3.5.2. Response Surface Methodology

The response surface plots of the effects of PVA mass ratio and SSP mass concentration on the TS of the nanocomposite films are shown in Figure 7. When the SSP mass concentration is held constant but the PVA content increases, the TS of the nanocomposite films first increases and then decreases. When the PVA mass ratio is fixed, the TS of the nanocomposite films first increases and then decreases with increasing SSP mass concentration. TS reaches a maximum value when the SSP mass concentration is 2–2.25 g/150 mL and the PVA mass ratio is 6:4–5:5. Moreover, the interaction between these two factors is extremely significant.
The response surface plots illustrating the effects of PVA mass ratio and SSP mass concentration on the WVP of the nanocomposite films are shown in Figure 8. When the PVA content is low, the SSP mass concentration has a significant effect on WVP. The WVP of the nanocomposite films first decreases and then increases with increasing SSP mass concentration.

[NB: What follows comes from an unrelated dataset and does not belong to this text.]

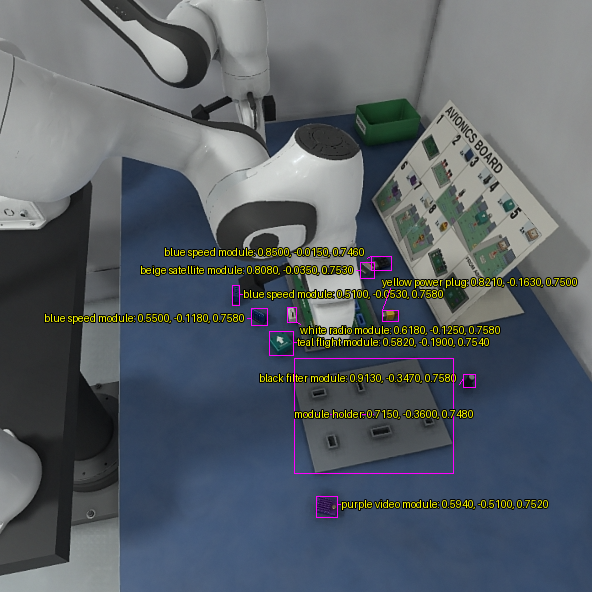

When the SSP mass concentration is 2–2.25 g/150 mL and the PVA mass ratio is 6:4–5:5, the slope of the response surface is extremely steep, WVP shows a minimum value, and the interaction between these two factors is not significant.

3.5.3. Optimization and Verification of the Preparation Process of the SSP/ZnO/PVA Nanocomposite Films

Design-Expert was used to simultaneously solve the two regression equations. The maximum value of the TS of the nanocomposite films was 31.48 MPa, and the minimum value of WVP was 1.34 × 10−12 g/(cm∙s∙Pa). The optimal preparation process included an SSP mass concentration of 1.96 g/150 mL, Gly mass concentration of 2.52 g/150 mL, starch–PVA mass ratio of 6:4.5, and nanostructured ZnO mass concentration of 0.7 g/150 mL. To verify the reliability of the model further, we modified the optimal preparation conditions based on actual operations and used an SSP mass concentration of 2.0 g/150 mL, Gly mass concentration of 2.5 g/150 mL, starch–PVA mass ratio of 6:4.5, and nanostructured ZnO mass concentration of 0.7 g/150 mL. Three parallel experiments were performed under these conditions, and the resultant nanocomposite films showed a TS of 31.41 MPa and WVP of 1.32 × 10–12 g/(cm∙s∙Pa), which are close to the predicted values. These findings reveal that the regression model fits the data well and that the optimization results are reliable.

3.5.4. Comparison Results

Compared with those of ZnO/PVA nanocomposite films without SSP, the TS and WVP of the SSP/ZnO/PVA nanocomposite films increased by 47.57% and decreased by 27.07%, respectively.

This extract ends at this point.